BRUSSELS, Belgium (AP) _ Sabena Airlines president Christoph Muller on Thursday announced ``drastic and urgent ″ restructuring plans resulting in job cuts and reduced services as the company tries to come back to profitability.

``These drastic and urgent recovery measures are necessary to continue the development of the Sabena Group,″ Muller said in a statement.

Sabena said it expects to post an operating loss of 5.9 billion francs ($123 million) for this year and said the forecasts for 2001 didn’t look better.

As a result, Sabena said it will seek to cut between 400 and 500 jobs and end service on long-haul routes from Brussels to both Johannesburg, South Africa, and Newark, N.J. It said the two routes were running at heavy losses.

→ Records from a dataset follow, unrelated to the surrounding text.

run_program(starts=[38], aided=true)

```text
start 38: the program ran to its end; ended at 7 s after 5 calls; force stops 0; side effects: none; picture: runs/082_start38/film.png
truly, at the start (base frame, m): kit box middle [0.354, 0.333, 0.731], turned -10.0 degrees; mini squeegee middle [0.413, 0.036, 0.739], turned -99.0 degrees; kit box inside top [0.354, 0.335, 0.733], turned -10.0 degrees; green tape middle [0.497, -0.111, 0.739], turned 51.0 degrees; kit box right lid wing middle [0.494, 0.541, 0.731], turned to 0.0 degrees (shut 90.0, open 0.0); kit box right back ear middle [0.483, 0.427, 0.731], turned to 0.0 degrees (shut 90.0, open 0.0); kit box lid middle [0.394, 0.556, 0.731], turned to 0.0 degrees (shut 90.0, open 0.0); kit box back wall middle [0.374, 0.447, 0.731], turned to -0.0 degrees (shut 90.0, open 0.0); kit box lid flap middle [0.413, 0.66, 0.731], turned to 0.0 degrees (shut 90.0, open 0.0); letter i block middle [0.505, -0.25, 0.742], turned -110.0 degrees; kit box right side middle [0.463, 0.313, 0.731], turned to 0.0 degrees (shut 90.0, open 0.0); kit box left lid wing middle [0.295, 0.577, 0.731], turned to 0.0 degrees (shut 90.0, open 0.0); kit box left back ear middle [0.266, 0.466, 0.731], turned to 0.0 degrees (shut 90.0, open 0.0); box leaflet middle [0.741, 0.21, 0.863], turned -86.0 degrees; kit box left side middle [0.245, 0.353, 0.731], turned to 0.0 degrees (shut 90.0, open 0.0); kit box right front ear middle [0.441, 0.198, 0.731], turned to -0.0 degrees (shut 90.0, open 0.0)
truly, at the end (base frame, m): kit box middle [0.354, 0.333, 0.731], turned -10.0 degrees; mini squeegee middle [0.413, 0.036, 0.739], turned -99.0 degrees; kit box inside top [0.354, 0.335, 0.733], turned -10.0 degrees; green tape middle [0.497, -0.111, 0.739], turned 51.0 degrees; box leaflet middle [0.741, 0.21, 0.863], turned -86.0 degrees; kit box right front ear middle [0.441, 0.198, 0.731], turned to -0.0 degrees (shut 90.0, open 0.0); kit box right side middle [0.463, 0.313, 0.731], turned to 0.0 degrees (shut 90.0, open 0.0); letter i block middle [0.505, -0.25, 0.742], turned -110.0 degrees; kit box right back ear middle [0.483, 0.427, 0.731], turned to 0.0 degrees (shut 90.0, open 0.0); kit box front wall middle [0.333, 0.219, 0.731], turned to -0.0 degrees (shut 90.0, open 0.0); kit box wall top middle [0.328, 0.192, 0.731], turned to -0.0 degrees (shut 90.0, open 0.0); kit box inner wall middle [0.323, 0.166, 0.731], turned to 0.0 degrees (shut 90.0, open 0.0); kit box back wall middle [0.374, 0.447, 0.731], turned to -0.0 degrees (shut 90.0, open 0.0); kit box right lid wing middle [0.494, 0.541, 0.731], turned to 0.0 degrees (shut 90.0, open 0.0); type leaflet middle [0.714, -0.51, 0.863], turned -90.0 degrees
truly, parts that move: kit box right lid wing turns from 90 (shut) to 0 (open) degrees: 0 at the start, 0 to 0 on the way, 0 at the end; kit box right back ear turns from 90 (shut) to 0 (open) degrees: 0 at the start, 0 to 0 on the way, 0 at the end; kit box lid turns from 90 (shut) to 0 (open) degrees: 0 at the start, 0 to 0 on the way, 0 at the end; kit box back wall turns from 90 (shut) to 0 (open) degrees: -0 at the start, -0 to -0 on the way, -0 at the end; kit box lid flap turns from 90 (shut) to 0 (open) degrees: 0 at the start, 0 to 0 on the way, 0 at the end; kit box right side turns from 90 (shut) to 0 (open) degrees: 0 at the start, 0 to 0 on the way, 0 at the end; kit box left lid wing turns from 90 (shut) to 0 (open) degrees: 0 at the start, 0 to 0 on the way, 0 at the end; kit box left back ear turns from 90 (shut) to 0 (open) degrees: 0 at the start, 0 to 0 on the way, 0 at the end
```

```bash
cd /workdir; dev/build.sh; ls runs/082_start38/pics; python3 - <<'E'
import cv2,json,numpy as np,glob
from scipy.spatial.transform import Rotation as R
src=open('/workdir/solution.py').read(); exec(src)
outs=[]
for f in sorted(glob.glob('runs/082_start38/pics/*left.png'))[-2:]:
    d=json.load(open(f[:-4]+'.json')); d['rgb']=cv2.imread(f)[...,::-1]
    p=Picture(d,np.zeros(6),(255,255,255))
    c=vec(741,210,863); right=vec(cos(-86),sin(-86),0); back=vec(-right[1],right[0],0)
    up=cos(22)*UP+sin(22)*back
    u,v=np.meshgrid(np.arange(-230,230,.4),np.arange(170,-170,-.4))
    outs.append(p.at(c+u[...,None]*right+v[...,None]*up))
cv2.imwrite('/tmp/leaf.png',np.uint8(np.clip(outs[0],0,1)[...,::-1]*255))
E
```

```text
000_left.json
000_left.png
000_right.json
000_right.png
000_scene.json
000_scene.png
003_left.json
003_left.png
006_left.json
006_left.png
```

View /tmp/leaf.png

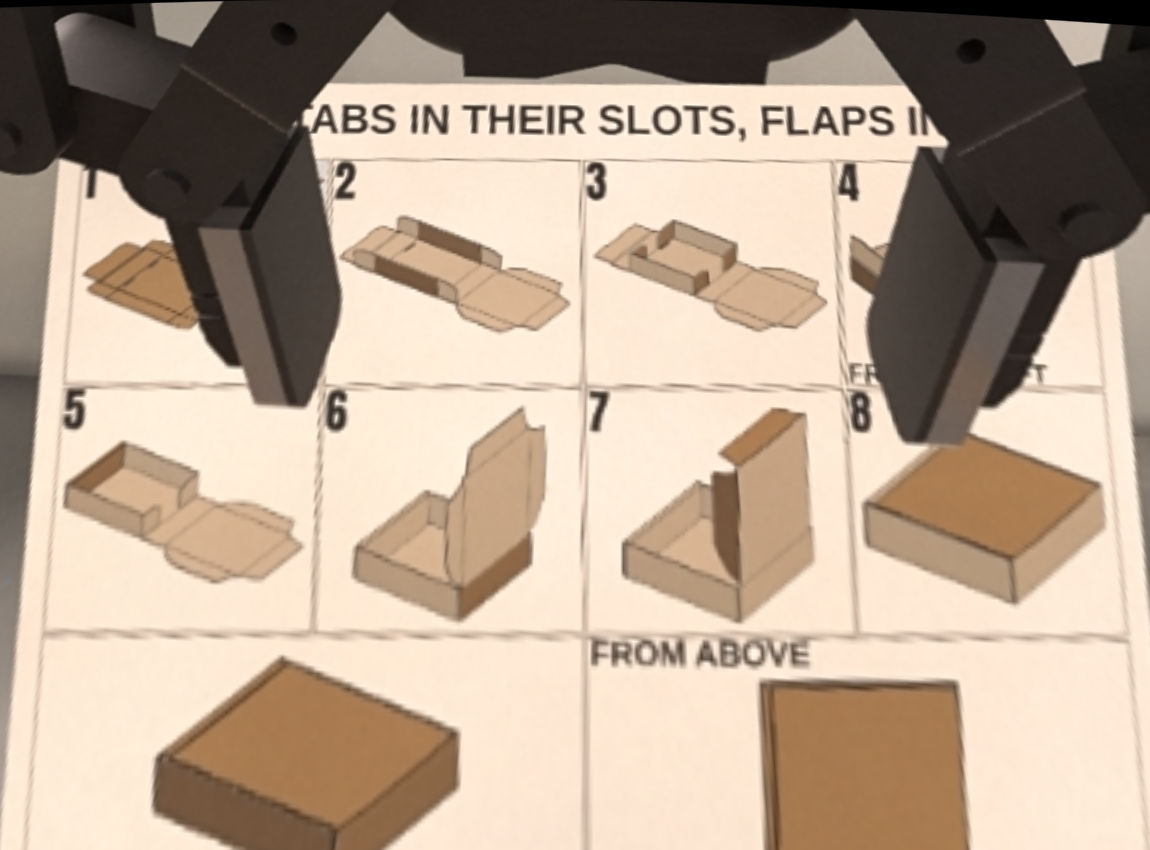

The airline, which is controlled by Switzerland’s SAir Group, parent company of Swissair, already has grounded several Airbus A340 aircraft to try to stem the losses.

Despite the poor financial situation at the Brussels-based airline, SAir Group announced earlier this year that it was increasing its stake in Sabena to 85 percent from its current 49.5 percent, subject to regulatory approval.

``In the last months, the financial situation of the Sabena Group has rapidly deteriorated due to both internal and external reasons,″ said Sabena.

The airline blames high fuel prices, the strong U.S. dollar and competition as well as rising labor costs and the high costs of renewing and updating its fleet.

Sabena posted a first-half operating loss of 2.4 billion francs ($50 million). It had a profit of 16 billion francs ($333 million) in the same period last year.